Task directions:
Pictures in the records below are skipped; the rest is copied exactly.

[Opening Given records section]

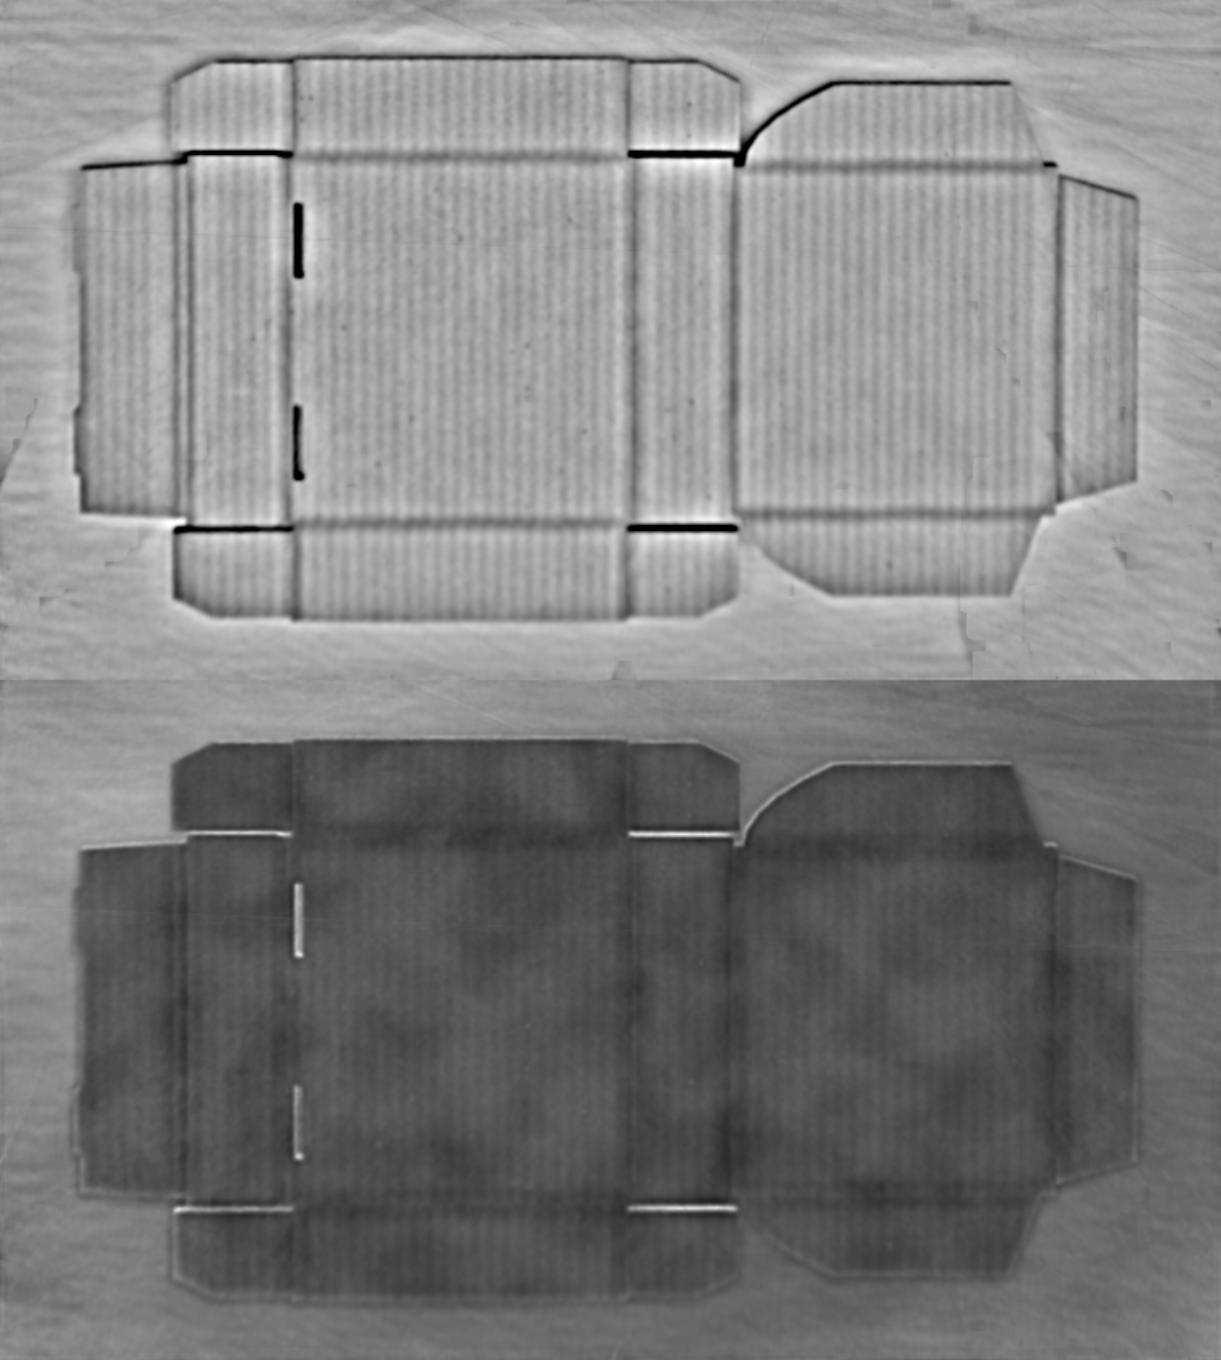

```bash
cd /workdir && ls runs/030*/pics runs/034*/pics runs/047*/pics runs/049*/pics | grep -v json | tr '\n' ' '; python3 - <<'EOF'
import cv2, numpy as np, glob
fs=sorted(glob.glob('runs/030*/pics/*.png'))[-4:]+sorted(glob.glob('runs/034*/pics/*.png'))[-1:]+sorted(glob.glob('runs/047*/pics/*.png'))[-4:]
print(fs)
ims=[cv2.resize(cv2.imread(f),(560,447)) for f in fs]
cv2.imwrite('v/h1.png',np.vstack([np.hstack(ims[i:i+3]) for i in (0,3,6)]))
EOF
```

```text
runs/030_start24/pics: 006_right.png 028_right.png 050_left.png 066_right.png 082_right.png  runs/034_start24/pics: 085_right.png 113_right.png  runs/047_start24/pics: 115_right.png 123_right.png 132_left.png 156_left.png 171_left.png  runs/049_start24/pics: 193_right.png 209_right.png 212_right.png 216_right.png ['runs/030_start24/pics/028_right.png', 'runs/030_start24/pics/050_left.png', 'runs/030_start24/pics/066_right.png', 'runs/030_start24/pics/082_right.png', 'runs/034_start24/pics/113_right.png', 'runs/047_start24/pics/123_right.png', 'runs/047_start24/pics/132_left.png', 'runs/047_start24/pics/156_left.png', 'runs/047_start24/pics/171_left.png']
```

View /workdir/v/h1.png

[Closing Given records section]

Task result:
```bash
cd /workdir && ls runs/030*/pics runs/034*/pics runs/047*/pics runs/049*/pics | grep -v json | tr '\n' ' '; python3 - <<'EOF'
import cv2, numpy as np, glob
fs=sorted(glob.glob('runs/030*/pics/*.png'))[-4:]+sorted(glob.glob('runs/034*/pics/*.png'))[-1:]+sorted(glob.glob('runs/047*/pics/*.png'))[-4:]
print(fs)
ims=[cv2.resize(cv2.imread(f),(560,447)) for f in fs]
cv2.imwrite('v/h1.png',np.vstack([np.hstack(ims[i:i+3]) for i in (0,3,6)]))
EOF
```

```text
runs/030_start24/pics: 006_right.png 028_right.png 050_left.png 066_right.png 082_right.png  runs/034_start24/pics: 085_right.png 113_right.png  runs/047_start24/pics: 115_right.png 123_right.png 132_left.png 156_left.png 171_left.png  runs/049_start24/pics: 193_right.png 209_right.png 212_right.png 216_right.png ['runs/030_start24/pics/028_right.png', 'runs/030_start24/pics/050_left.png', 'runs/030_start24/pics/066_right.png', 'runs/030_start24/pics/082_right.png', 'runs/034_start24/pics/113_right.png', 'runs/047_start24/pics/123_right.png', 'runs/047_start24/pics/132_left.png', 'runs/047_start24/pics/156_left.png', 'runs/047_start24/pics/171_left.png']
```

View /workdir/v/h1.png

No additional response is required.